Recent headlines out of Duluth haven’t been pretty — except when they’ve been over pictures of the Tiffany window that the city may auction off to get out of a $6.5 million budget hole. City officials’ efforts to sell off another public asset — parkland along picturesque Park Point — puts Duluth in the same league as one of the Twin Cities metro area’s tiniest towns: little Lilydale, Minn.

That mini-municipality decided last spring to put up for sale a less-than-one-acre park parcel on a bluff overlooking the Mississippi River as a way to erase its own $230,000 debt in one fell swoop. (UPDATE: Lilydale City Clerk Joan Olin informs MnIndy: “We are selling the property. The current amount is $249,000. With the market as it is, it has not yet sold.”) In both cases the properties had been donated as dedicated city parkland, but legal oversights left them vulnerable to re-purposing as cash cows.

Even amid sizable city layoffs, fire truck decommissionings, and library and school cutbacks, the sale of the parkland and the Tiffany window have attracted attention as marquee public assets, the sale of which would be key money-makers in the effort to balance the city’s budget. Duluth councilors put off a decision on the window Monday but voted to rezone the parkland for residential development, hoping to unload the 425 feet of Lake Superior frontage for $1.5 million. That’s half the world-record $3 million take they expect to get for “Minnehaha,” the Tiffany window.

“Minnehaha” will head to an auction house for an October sale if no local buyer comes forward by Sept. 17. Environmental groups don’t have much more time to seal a deal for the parkland, and the city’s rezoning action may have upped the pricetag beyond the reach of nonprofit purses. The state Department of Natural Resources, which already owns 18 acres of forest on Park Point, has so far demurred on buying the property.

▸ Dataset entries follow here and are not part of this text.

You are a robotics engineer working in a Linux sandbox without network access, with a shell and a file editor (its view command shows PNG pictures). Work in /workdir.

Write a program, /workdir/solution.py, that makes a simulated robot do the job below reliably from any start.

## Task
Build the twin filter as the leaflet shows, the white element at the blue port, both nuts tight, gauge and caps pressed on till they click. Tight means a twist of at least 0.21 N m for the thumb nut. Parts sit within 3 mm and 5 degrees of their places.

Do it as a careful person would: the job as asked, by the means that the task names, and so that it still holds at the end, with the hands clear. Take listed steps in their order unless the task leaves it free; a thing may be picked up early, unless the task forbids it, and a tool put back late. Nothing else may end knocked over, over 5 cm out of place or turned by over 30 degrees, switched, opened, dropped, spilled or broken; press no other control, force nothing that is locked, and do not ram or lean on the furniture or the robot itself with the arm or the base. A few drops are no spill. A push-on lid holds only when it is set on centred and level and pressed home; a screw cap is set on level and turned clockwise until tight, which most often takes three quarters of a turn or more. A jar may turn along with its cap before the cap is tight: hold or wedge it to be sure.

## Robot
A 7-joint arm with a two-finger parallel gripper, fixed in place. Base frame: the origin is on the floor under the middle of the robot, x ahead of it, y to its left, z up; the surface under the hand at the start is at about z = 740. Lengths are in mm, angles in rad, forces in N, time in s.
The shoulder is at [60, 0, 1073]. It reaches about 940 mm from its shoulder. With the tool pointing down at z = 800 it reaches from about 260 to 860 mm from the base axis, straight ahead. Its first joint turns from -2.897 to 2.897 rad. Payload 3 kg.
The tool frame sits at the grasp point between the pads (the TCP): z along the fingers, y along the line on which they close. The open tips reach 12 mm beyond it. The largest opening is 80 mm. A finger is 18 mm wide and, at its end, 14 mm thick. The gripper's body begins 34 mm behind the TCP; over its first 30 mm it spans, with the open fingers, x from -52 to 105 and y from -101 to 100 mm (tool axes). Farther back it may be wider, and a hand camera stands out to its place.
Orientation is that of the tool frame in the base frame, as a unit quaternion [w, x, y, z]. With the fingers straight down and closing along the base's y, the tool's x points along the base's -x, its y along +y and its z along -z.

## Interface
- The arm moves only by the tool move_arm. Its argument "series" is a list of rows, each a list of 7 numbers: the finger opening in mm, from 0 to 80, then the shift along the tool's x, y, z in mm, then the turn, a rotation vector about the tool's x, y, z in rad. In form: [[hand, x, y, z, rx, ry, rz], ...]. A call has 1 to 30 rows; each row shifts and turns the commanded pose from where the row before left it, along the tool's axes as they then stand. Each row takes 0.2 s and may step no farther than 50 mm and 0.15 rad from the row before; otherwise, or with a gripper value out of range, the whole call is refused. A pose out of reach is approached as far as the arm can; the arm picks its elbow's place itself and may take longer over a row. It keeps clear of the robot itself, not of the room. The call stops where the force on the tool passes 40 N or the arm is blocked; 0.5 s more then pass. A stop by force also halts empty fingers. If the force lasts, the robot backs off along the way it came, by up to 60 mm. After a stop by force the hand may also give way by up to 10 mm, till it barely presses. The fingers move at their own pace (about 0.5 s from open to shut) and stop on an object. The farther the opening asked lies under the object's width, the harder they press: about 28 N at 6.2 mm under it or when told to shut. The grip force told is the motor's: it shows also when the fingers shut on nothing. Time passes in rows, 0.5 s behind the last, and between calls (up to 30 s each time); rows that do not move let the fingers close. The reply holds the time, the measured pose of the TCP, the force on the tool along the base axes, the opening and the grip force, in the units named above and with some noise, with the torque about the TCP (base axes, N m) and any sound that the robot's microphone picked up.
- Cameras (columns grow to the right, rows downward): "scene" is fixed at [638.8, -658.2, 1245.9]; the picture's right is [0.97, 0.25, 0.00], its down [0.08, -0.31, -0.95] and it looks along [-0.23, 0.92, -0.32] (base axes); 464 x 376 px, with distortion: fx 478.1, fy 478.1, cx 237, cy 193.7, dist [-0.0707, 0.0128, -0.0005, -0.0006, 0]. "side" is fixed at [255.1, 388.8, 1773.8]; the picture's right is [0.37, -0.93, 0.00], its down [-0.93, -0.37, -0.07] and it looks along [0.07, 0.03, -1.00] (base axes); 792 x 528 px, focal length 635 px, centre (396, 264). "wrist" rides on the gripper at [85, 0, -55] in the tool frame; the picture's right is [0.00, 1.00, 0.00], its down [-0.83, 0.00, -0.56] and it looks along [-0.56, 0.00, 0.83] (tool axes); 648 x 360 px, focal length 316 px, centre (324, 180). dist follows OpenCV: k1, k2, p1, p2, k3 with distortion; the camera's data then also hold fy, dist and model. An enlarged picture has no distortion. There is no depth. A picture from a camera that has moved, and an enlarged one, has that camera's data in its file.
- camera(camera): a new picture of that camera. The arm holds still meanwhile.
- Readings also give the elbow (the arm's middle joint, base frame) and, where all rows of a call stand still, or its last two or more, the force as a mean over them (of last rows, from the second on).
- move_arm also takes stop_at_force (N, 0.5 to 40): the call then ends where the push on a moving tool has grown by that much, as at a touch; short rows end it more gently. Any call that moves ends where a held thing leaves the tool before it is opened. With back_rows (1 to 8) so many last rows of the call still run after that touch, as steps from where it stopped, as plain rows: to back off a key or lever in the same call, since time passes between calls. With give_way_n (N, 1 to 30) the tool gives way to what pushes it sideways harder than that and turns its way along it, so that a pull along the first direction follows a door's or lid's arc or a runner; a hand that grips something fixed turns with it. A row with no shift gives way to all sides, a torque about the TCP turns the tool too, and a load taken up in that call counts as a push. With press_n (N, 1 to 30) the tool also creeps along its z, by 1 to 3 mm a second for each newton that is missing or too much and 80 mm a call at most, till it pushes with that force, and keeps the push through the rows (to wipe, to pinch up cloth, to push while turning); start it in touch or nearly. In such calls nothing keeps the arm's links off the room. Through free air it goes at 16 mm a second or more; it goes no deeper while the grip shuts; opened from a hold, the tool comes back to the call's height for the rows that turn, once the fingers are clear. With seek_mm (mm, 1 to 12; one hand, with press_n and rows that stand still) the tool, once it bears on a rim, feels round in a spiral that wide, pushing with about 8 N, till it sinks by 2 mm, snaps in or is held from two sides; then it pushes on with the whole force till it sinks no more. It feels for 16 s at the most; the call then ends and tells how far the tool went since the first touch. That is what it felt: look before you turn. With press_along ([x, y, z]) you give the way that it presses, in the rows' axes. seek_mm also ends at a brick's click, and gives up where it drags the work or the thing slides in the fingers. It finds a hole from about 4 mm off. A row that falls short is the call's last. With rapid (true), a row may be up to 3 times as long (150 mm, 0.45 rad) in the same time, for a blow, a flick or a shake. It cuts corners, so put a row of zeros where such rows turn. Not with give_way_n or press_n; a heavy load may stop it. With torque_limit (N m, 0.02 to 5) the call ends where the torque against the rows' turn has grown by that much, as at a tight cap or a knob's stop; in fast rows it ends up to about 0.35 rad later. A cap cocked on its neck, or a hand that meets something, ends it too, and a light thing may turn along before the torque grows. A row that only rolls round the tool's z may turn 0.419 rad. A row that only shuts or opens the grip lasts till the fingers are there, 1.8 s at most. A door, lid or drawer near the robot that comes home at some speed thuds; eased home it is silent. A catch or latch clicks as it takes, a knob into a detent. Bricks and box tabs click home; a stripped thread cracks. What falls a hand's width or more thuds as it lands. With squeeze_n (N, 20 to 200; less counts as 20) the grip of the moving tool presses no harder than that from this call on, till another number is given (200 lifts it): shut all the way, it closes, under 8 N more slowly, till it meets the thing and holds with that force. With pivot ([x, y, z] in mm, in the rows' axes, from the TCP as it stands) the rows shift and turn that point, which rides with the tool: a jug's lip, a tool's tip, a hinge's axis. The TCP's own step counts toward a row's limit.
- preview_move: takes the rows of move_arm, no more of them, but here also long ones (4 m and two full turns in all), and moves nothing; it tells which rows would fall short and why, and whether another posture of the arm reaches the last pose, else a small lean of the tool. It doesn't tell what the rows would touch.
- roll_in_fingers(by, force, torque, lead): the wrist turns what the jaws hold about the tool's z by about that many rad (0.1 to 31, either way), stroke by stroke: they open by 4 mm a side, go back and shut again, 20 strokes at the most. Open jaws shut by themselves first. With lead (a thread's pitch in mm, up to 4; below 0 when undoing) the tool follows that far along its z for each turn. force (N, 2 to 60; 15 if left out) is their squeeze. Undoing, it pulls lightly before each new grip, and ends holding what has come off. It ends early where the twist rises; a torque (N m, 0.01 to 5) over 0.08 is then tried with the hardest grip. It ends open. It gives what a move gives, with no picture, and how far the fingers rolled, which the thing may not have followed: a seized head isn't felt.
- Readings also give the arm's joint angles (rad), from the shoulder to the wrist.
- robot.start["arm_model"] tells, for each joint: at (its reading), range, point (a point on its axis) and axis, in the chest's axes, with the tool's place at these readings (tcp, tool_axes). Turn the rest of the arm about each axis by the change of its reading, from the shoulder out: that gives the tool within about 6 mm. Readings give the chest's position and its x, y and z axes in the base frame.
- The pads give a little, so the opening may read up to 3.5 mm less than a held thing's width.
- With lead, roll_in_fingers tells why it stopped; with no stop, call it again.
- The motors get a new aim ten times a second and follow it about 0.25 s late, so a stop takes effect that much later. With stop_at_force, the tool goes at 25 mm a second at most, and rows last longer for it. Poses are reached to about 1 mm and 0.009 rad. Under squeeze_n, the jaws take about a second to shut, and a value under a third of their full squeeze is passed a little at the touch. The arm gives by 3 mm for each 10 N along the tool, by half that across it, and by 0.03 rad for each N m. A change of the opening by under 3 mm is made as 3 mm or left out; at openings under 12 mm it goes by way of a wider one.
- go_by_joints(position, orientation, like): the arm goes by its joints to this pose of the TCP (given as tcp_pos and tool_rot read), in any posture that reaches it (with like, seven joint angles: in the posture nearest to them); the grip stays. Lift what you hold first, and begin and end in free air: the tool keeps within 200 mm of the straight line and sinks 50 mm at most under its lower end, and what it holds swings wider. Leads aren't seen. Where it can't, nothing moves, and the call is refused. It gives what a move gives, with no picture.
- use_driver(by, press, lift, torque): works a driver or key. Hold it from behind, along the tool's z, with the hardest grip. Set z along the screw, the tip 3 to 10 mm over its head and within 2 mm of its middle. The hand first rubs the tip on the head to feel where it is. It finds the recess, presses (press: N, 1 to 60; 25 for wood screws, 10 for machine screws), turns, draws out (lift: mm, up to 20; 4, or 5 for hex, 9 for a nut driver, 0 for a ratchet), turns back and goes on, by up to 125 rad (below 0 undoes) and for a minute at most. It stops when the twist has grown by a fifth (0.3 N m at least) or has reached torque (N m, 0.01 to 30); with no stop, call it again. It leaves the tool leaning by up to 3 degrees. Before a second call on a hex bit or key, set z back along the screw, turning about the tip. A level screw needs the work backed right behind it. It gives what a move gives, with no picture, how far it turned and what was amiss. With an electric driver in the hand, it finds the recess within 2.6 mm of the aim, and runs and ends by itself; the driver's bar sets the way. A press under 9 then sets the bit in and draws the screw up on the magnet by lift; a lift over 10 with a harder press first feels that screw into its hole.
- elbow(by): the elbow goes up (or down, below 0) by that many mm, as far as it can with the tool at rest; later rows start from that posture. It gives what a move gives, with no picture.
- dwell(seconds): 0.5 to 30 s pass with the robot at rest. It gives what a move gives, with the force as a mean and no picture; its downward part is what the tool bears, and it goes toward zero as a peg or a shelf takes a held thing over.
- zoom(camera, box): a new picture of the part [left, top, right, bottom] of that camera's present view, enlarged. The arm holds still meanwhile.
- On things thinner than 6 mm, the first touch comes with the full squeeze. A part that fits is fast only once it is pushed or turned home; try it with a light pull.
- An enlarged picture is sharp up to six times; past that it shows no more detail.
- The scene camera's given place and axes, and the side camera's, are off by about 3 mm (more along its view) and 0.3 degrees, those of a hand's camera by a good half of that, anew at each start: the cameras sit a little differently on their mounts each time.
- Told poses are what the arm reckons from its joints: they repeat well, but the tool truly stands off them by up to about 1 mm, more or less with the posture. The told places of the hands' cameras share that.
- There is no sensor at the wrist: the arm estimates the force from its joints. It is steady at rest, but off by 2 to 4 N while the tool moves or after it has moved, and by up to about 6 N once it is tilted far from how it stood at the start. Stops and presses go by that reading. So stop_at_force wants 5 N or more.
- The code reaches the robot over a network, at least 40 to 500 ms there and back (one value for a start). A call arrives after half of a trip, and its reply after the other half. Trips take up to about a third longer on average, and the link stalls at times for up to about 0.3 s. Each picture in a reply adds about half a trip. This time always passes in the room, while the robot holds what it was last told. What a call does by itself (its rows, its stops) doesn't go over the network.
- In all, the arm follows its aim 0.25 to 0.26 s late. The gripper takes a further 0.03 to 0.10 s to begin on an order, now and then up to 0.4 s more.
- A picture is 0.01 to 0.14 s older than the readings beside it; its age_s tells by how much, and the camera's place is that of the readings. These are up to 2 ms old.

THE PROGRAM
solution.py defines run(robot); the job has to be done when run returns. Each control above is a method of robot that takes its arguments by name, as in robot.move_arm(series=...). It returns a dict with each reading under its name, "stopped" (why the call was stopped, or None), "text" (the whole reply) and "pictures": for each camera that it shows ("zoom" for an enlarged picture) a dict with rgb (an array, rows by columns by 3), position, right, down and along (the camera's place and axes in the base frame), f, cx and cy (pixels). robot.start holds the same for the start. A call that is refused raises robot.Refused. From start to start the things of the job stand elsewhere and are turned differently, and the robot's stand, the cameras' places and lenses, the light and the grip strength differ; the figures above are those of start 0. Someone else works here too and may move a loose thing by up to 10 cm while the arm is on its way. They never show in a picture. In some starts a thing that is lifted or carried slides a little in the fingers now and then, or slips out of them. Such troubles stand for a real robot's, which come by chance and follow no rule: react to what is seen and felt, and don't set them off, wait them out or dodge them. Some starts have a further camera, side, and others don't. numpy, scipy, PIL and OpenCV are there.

Park Point native and current resident Jake Kapsner tells the Minnesota Independent that he understands the difficult financial position Duluth Mayor Don Ness and city councilors find themselves in, as they make cuts in basic city services. But still, Kapsner said, he wonders about selling off public assets like parkland and art: “What do you get rid of to solve [what may be] temporary situations?”